Monday, August 03, 2020

The Real Surprise is, there won't be an "October Surprise"


Greg Sargent is partly right:

In the end, it’s likely that Trump’s long trail of deliberate uses of the government to bolster his deceptions, agitprop and corrupt designs will itself undo any vaccine Hail Mary. Even if Trump does manage to rush forward such an announcement, why would voters trust him to carry forward the long and complex process to follow in good faith or out of any meaningful conception of what’s in the national interest?

But there are two primary factors working against Trump unveiling an "October surprise," and one is the value of an "October surprise."

1) Timing.

Even announcing the vaccine in October is too late.  If Trump can't announce it now, and back up his announcement with deliveries of vaccine even just to "front-line" workers in just the hardest hit states (14, at current count), it's too late and it's another empty lie.  Trump has trotted those out so fast and furiously (recently denying federal officers were leaving Portland, while claiming "hundreds of thousands" would soon descend on Chicago) now it's impossible to ignore them.  So for a vaccine "October surprise," it's now or never.  He can even proclaim it in September; but if deliveries aren't already on the way, fuggedaboutit.

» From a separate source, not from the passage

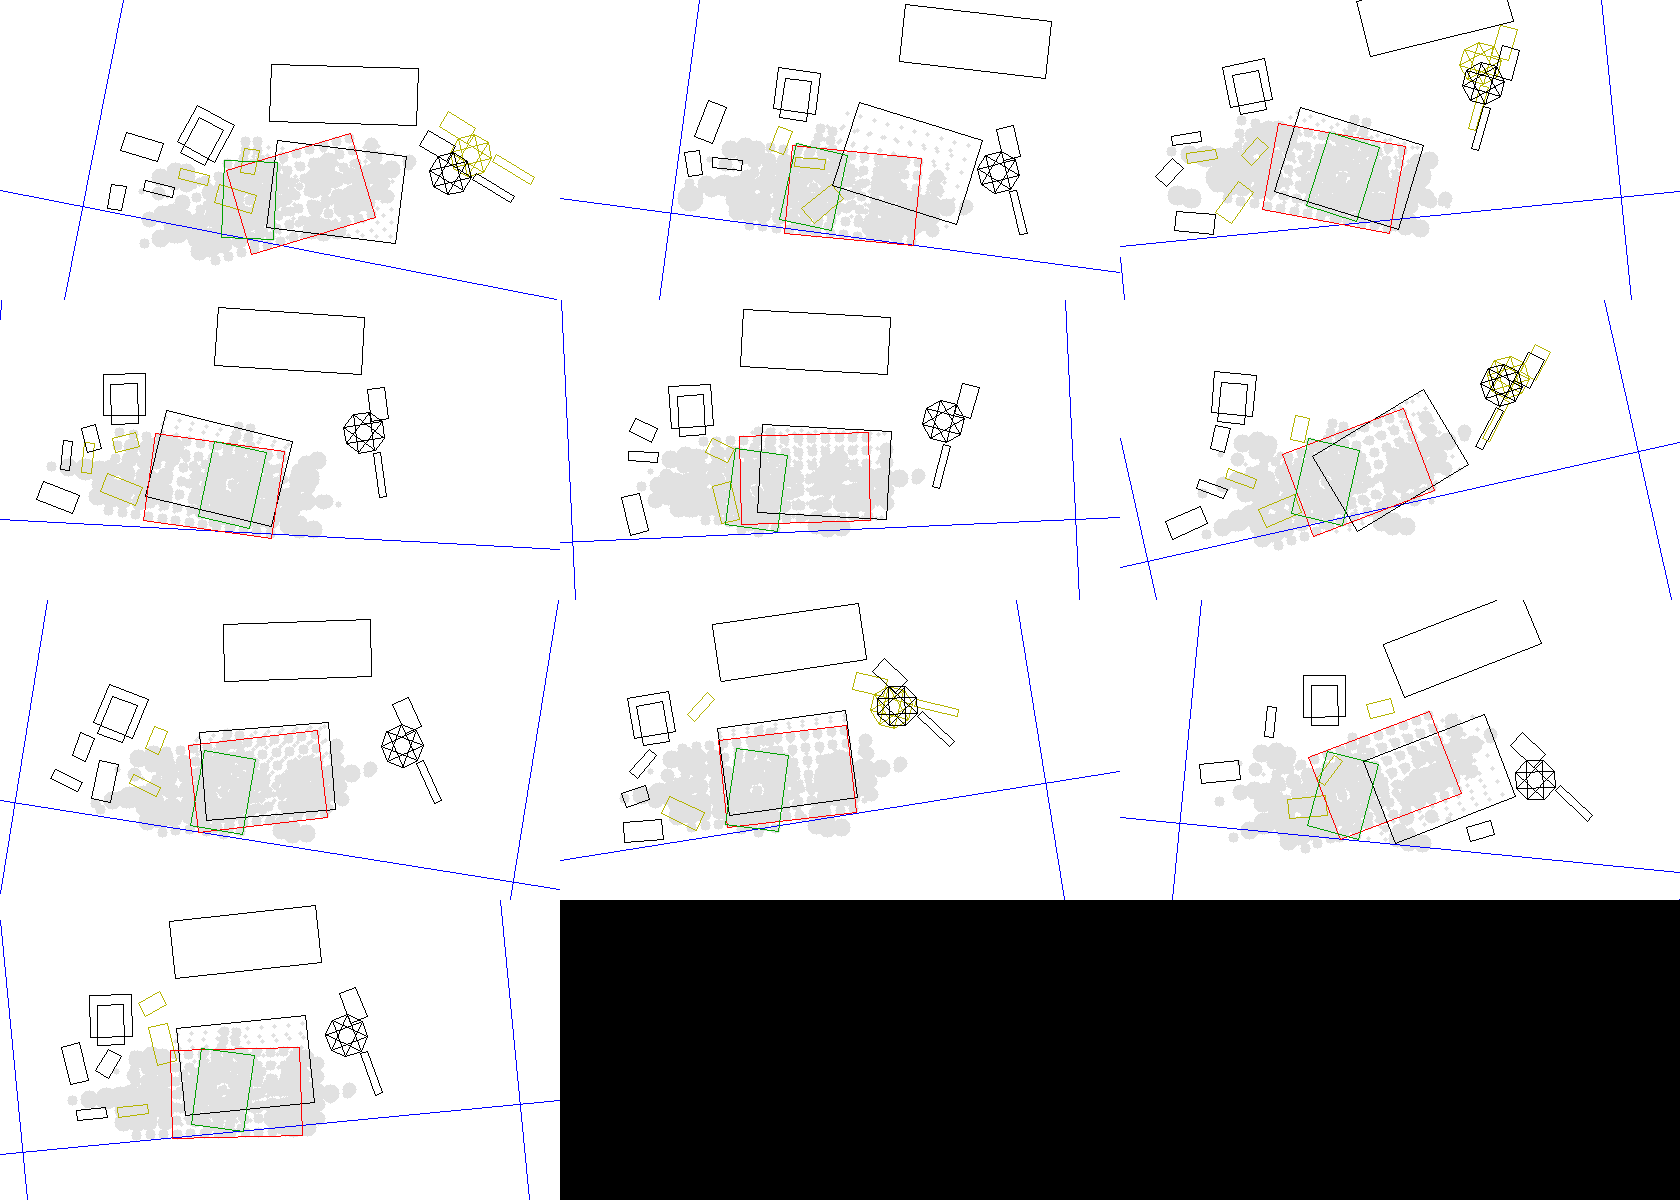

It's actually not clear even Trump understands that:

While White House officials do not specifically mention the election during the board’s discussions, people familiar with the conversations say they ask regularly about October, a date that hangs over the effort. Trump campaign advisers privately call a pre-election vaccine “the holy grail.”
Reality, however, is a cruel teacher.

Besides, teachers and students aren't going to get it, so what benefit will it really be to Trump?

2)  Efficacy.

It's little remembered now, but Salk pushed hard for his polio vaccine to get to market, even as Sabine moved cautiously to develop his.  If you've forgotten, or never knew, the Salk vaccine was an injection, and was developed from live poliomyelitis bacterium.  The Sabine vaccine used dead polio cells.  Both worked, but the pressure to produce and distribute the vaccine led to a catastrophe:  a lab insufficiently vetted and incapable of meeting requirements, produced vaccine with live polio, and distributed it.  Almost all the children vaccinated got polio, not protection from polio.  That was only one batch, and one time; but it was a horror that could not be repeated.  This is the primary reason vaccines take time to develop and get distributed.  And yet do not doubt the Trump administration prefers not to learn from that example:

Scientists have argued that it would be unwise to cut corners on a vaccine that is to be injected into some 300 million Americans, adding that a failed effort would fuel public distrust of vaccines generally.

But a senior White House official, who discussed the matter on the condition of anonymity, said that it would also be unethical to withhold an effective vaccine for an extra three or four months while more people died just to check the boxes of a more routine trial process.
That was the argument used against Sabine's approach and in favor of Salk's.  But Sabine's vaccine never gave anyone polio.

I'll admit I don't remember who paid for the Sabine vaccine I remember taking on a sugar cube (I'm fairly sure I had the Salk vaccine earlier in my life.  I had a lot of shots.  But nobody was taking chances on polio; belt and suspenders were the order of the day).  I just know it was paid for, and not, I think, by my parents.  The public health need was too great to leave vaccination to those who could pay.  That was a massive effort; it took time to organize and implement.  Even if Trump makes a vacuous claim in October (or September), who is going to see the benefit of it?  Nurses and hospital staff?  Deserving, surely, but what does that do for teachers, school staff, students, parents, grandparents?  Not a damned thing.  Surprisingly, not that many people suddenly change their minds based on promises that have no chance of being fulfilled until months later, if at all.

We need a vaccine; there is no question about it.  But even as it is distributed, the disease will persist. The dangers of contagion still exist until a majority of the world's population can be vaccinated.  The dangers of contagion within cities will persist until a majority of that city's population can be vaccinated, and a majority of the state residents, and a majority of the country.  We have 335 million people in this country, and in 6 months we've still only managed to test less than 10% of them, while our President insists it's our "excellent" testing that makes us think we have so many cases of covid-19.  If he starts bellowing about a vaccine that will save us all, I honestly wonder how many people will even listen.  The problem then is not what his premature announcement would do to the election outcome; it's what it would do to public health.